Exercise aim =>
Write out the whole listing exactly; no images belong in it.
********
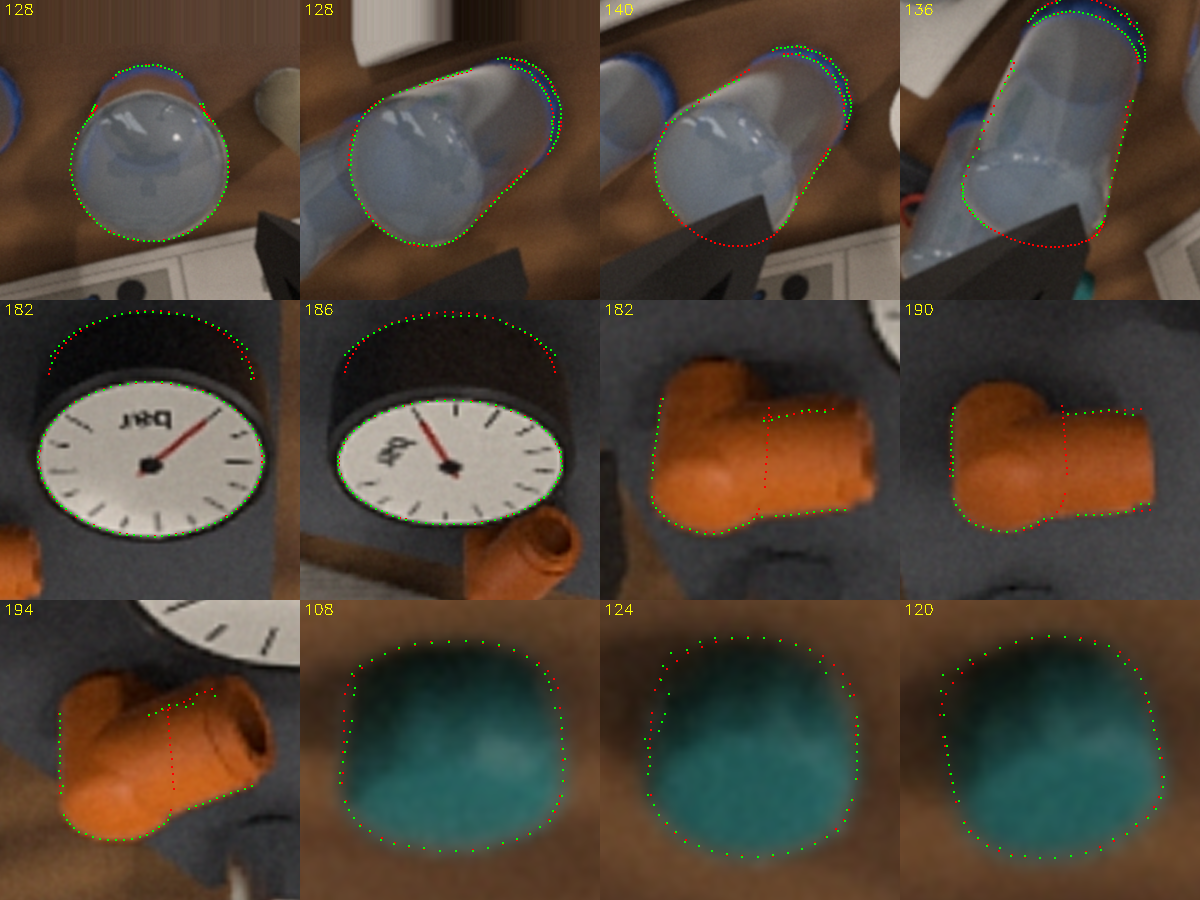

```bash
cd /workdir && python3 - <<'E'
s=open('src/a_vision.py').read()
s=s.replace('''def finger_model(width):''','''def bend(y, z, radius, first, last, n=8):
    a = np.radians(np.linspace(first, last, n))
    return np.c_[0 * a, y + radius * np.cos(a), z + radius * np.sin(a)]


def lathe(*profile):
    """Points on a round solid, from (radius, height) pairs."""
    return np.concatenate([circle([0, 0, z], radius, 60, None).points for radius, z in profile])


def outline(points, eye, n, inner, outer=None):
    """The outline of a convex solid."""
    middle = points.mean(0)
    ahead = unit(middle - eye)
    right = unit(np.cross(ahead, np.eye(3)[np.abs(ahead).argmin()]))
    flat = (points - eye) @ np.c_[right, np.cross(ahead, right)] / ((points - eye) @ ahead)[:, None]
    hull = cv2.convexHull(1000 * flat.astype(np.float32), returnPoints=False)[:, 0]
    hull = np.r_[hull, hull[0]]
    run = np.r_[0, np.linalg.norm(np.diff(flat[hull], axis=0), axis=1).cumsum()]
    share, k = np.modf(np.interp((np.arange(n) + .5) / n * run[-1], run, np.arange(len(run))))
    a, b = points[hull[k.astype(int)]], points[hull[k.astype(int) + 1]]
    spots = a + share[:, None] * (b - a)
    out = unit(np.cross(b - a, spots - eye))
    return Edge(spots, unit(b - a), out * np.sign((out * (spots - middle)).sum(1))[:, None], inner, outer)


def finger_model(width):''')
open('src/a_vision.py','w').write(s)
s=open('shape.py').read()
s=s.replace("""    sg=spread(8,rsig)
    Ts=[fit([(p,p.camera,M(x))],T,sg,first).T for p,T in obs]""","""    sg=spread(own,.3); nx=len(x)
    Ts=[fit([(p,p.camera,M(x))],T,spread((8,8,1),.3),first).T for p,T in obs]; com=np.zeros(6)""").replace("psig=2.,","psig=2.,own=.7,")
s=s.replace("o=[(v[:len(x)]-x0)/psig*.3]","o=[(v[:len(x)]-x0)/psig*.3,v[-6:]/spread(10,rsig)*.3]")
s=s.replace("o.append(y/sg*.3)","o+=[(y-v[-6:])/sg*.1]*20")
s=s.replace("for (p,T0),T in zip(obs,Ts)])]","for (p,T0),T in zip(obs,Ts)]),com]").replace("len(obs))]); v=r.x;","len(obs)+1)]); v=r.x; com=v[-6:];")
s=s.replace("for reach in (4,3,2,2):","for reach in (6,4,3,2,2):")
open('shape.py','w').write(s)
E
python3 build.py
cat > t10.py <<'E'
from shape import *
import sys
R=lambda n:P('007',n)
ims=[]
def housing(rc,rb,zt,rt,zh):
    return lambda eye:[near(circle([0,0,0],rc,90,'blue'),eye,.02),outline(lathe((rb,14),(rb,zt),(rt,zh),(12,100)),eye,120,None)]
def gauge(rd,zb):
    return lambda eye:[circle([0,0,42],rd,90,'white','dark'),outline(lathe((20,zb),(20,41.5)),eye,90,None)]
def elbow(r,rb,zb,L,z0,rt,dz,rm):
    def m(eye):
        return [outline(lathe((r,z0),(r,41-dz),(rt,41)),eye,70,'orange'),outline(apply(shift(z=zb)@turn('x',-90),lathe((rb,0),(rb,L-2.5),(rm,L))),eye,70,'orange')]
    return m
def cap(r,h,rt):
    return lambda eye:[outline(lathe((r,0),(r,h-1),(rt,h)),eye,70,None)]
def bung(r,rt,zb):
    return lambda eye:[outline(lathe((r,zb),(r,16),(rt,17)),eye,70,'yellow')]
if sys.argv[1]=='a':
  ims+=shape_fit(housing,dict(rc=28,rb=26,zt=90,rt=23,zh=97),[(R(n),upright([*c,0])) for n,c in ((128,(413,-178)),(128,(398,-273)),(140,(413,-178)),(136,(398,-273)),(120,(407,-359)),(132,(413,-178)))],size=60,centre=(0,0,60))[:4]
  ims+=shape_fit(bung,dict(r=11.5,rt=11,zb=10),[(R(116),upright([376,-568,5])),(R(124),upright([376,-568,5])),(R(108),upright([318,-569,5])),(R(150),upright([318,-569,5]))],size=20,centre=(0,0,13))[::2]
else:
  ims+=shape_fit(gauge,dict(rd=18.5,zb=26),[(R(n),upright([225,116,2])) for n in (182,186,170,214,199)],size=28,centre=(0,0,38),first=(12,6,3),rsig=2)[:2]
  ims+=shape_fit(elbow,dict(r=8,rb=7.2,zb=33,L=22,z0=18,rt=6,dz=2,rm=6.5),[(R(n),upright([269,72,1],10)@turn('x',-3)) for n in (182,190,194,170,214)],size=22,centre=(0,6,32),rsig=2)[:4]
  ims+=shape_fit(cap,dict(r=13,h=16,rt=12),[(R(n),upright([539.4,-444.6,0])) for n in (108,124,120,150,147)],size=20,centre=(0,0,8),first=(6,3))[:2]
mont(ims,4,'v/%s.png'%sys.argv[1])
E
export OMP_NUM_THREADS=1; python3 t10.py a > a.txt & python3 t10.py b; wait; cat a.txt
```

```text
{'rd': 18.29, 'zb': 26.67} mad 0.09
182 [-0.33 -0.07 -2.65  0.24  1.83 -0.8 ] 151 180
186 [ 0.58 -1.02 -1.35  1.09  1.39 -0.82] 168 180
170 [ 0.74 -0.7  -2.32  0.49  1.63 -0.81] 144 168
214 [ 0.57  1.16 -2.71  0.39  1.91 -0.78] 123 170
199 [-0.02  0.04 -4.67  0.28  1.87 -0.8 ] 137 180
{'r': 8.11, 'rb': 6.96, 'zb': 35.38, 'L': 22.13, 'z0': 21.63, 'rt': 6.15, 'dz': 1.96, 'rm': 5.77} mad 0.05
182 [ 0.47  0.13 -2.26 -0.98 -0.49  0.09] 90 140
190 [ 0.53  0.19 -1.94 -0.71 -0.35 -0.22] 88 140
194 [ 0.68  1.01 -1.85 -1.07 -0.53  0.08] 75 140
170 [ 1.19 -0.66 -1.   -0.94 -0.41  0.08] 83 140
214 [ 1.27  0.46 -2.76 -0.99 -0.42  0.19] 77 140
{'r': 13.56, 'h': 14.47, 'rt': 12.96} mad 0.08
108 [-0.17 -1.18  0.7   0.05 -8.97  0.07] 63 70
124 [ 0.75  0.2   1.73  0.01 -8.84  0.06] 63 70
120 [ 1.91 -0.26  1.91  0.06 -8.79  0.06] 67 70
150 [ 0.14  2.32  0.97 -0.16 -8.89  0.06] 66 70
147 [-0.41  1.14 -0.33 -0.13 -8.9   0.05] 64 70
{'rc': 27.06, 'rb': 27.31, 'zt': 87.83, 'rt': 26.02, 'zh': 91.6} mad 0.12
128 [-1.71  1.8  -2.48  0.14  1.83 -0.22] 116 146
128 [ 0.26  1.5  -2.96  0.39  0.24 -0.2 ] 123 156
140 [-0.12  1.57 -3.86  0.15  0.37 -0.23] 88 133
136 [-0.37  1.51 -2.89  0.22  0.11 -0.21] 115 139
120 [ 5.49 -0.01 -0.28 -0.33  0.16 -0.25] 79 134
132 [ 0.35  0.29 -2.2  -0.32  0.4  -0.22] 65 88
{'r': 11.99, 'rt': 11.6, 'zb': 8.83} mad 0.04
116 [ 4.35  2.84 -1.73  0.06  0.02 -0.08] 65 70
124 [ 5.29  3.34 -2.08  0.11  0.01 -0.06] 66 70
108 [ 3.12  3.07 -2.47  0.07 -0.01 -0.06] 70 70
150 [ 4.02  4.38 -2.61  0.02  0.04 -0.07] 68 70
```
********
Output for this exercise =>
```bash
cd /workdir && python3 - <<'E'
s=open('src/a_vision.py').read()
s=s.replace('''def finger_model(width):''','''def bend(y, z, radius, first, last, n=8):
    a = np.radians(np.linspace(first, last, n))
    return np.c_[0 * a, y + radius * np.cos(a), z + radius * np.sin(a)]


def lathe(*profile):
    """Points on a round solid, from (radius, height) pairs."""
    return np.concatenate([circle([0, 0, z], radius, 60, None).points for radius, z in profile])


def outline(points, eye, n, inner, outer=None):
    """The outline of a convex solid."""
    middle = points.mean(0)
    ahead = unit(middle - eye)
    right = unit(np.cross(ahead, np.eye(3)[np.abs(ahead).argmin()]))
    flat = (points - eye) @ np.c_[right, np.cross(ahead, right)] / ((points - eye) @ ahead)[:, None]
    hull = cv2.convexHull(1000 * flat.astype(np.float32), returnPoints=False)[:, 0]
    hull = np.r_[hull, hull[0]]
    run = np.r_[0, np.linalg.norm(np.diff(flat[hull], axis=0), axis=1).cumsum()]
    share, k = np.modf(np.interp((np.arange(n) + .5) / n * run[-1], run, np.arange(len(run))))
    a, b = points[hull[k.astype(int)]], points[hull[k.astype(int) + 1]]
    spots = a + share[:, None] * (b - a)
    out = unit(np.cross(b - a, spots - eye))
    return Edge(spots, unit(b - a), out * np.sign((out * (spots - middle)).sum(1))[:, None], inner, outer)


def finger_model(width):''')
open('src/a_vision.py','w').write(s)
s=open('shape.py').read()
s=s.replace("""    sg=spread(8,rsig)
    Ts=[fit([(p,p.camera,M(x))],T,sg,first).T for p,T in obs]""","""    sg=spread(own,.3); nx=len(x)
    Ts=[fit([(p,p.camera,M(x))],T,spread((8,8,1),.3),first).T for p,T in obs]; com=np.zeros(6)""").replace("psig=2.,","psig=2.,own=.7,")
s=s.replace("o=[(v[:len(x)]-x0)/psig*.3]","o=[(v[:len(x)]-x0)/psig*.3,v[-6:]/spread(10,rsig)*.3]")
s=s.replace("o.append(y/sg*.3)","o+=[(y-v[-6:])/sg*.1]*20")
s=s.replace("for (p,T0),T in zip(obs,Ts)])]","for (p,T0),T in zip(obs,Ts)]),com]").replace("len(obs))]); v=r.x;","len(obs)+1)]); v=r.x; com=v[-6:];")
s=s.replace("for reach in (4,3,2,2):","for reach in (6,4,3,2,2):")
open('shape.py','w').write(s)
E
python3 build.py
cat > t10.py <<'E'
from shape import *
import sys
R=lambda n:P('007',n)
ims=[]
def housing(rc,rb,zt,rt,zh):
    return lambda eye:[near(circle([0,0,0],rc,90,'blue'),eye,.02),outline(lathe((rb,14),(rb,zt),(rt,zh),(12,100)),eye,120,None)]
def gauge(rd,zb):
    return lambda eye:[circle([0,0,42],rd,90,'white','dark'),outline(lathe((20,zb),(20,41.5)),eye,90,None)]
def elbow(r,rb,zb,L,z0,rt,dz,rm):
    def m(eye):
        return [outline(lathe((r,z0),(r,41-dz),(rt,41)),eye,70,'orange'),outline(apply(shift(z=zb)@turn('x',-90),lathe((rb,0),(rb,L-2.5),(rm,L))),eye,70,'orange')]
    return m
def cap(r,h,rt):
    return lambda eye:[outline(lathe((r,0),(r,h-1),(rt,h)),eye,70,None)]
def bung(r,rt,zb):
    return lambda eye:[outline(lathe((r,zb),(r,16),(rt,17)),eye,70,'yellow')]
if sys.argv[1]=='a':
  ims+=shape_fit(housing,dict(rc=28,rb=26,zt=90,rt=23,zh=97),[(R(n),upright([*c,0])) for n,c in ((128,(413,-178)),(128,(398,-273)),(140,(413,-178)),(136,(398,-273)),(120,(407,-359)),(132,(413,-178)))],size=60,centre=(0,0,60))[:4]
  ims+=shape_fit(bung,dict(r=11.5,rt=11,zb=10),[(R(116),upright([376,-568,5])),(R(124),upright([376,-568,5])),(R(108),upright([318,-569,5])),(R(150),upright([318,-569,5]))],size=20,centre=(0,0,13))[::2]
else:
  ims+=shape_fit(gauge,dict(rd=18.5,zb=26),[(R(n),upright([225,116,2])) for n in (182,186,170,214,199)],size=28,centre=(0,0,38),first=(12,6,3),rsig=2)[:2]
  ims+=shape_fit(elbow,dict(r=8,rb=7.2,zb=33,L=22,z0=18,rt=6,dz=2,rm=6.5),[(R(n),upright([269,72,1],10)@turn('x',-3)) for n in (182,190,194,170,214)],size=22,centre=(0,6,32),rsig=2)[:4]
  ims+=shape_fit(cap,dict(r=13,h=16,rt=12),[(R(n),upright([539.4,-444.6,0])) for n in (108,124,120,150,147)],size=20,centre=(0,0,8),first=(6,3))[:2]
mont(ims,4,'v/%s.png'%sys.argv[1])
E
export OMP_NUM_THREADS=1; python3 t10.py a > a.txt & python3 t10.py b; wait; cat a.txt
```

```text
{'rd': 18.29, 'zb': 26.67} mad 0.09
182 [-0.33 -0.07 -2.65  0.24  1.83 -0.8 ] 151 180
186 [ 0.58 -1.02 -1.35  1.09  1.39 -0.82] 168 180
170 [ 0.74 -0.7  -2.32  0.49  1.63 -0.81] 144 168
214 [ 0.57  1.16 -2.71  0.39  1.91 -0.78] 123 170
199 [-0.02  0.04 -4.67  0.28  1.87 -0.8 ] 137 180
{'r': 8.11, 'rb': 6.96, 'zb': 35.38, 'L': 22.13, 'z0': 21.63, 'rt': 6.15, 'dz': 1.96, 'rm': 5.77} mad 0.05
182 [ 0.47  0.13 -2.26 -0.98 -0.49  0.09] 90 140
190 [ 0.53  0.19 -1.94 -0.71 -0.35 -0.22] 88 140
194 [ 0.68  1.01 -1.85 -1.07 -0.53  0.08] 75 140
170 [ 1.19 -0.66 -1.   -0.94 -0.41  0.08] 83 140
214 [ 1.27  0.46 -2.76 -0.99 -0.42  0.19] 77 140
{'r': 13.56, 'h': 14.47, 'rt': 12.96} mad 0.08
108 [-0.17 -1.18  0.7   0.05 -8.97  0.07] 63 70
124 [ 0.75  0.2   1.73  0.01 -8.84  0.06] 63 70
120 [ 1.91 -0.26  1.91  0.06 -8.79  0.06] 67 70
150 [ 0.14  2.32  0.97 -0.16 -8.89  0.06] 66 70
147 [-0.41  1.14 -0.33 -0.13 -8.9   0.05] 64 70
{'rc': 27.06, 'rb': 27.31, 'zt': 87.83, 'rt': 26.02, 'zh': 91.6} mad 0.12
128 [-1.71  1.8  -2.48  0.14  1.83 -0.22] 116 146
128 [ 0.26  1.5  -2.96  0.39  0.24 -0.2 ] 123 156
140 [-0.12  1.57 -3.86  0.15  0.37 -0.23] 88 133
136 [-0.37  1.51 -2.89  0.22  0.11 -0.21] 115 139
120 [ 5.49 -0.01 -0.28 -0.33  0.16 -0.25] 79 134
132 [ 0.35  0.29 -2.2  -0.32  0.4  -0.22] 65 88
{'r': 11.99, 'rt': 11.6, 'zb': 8.83} mad 0.04
116 [ 4.35  2.84 -1.73  0.06  0.02 -0.08] 65 70
124 [ 5.29  3.34 -2.08  0.11  0.01 -0.06] 66 70
108 [ 3.12  3.07 -2.47  0.07 -0.01 -0.06] 70 70
150 [ 4.02  4.38 -2.61  0.02  0.04 -0.07] 68 70
```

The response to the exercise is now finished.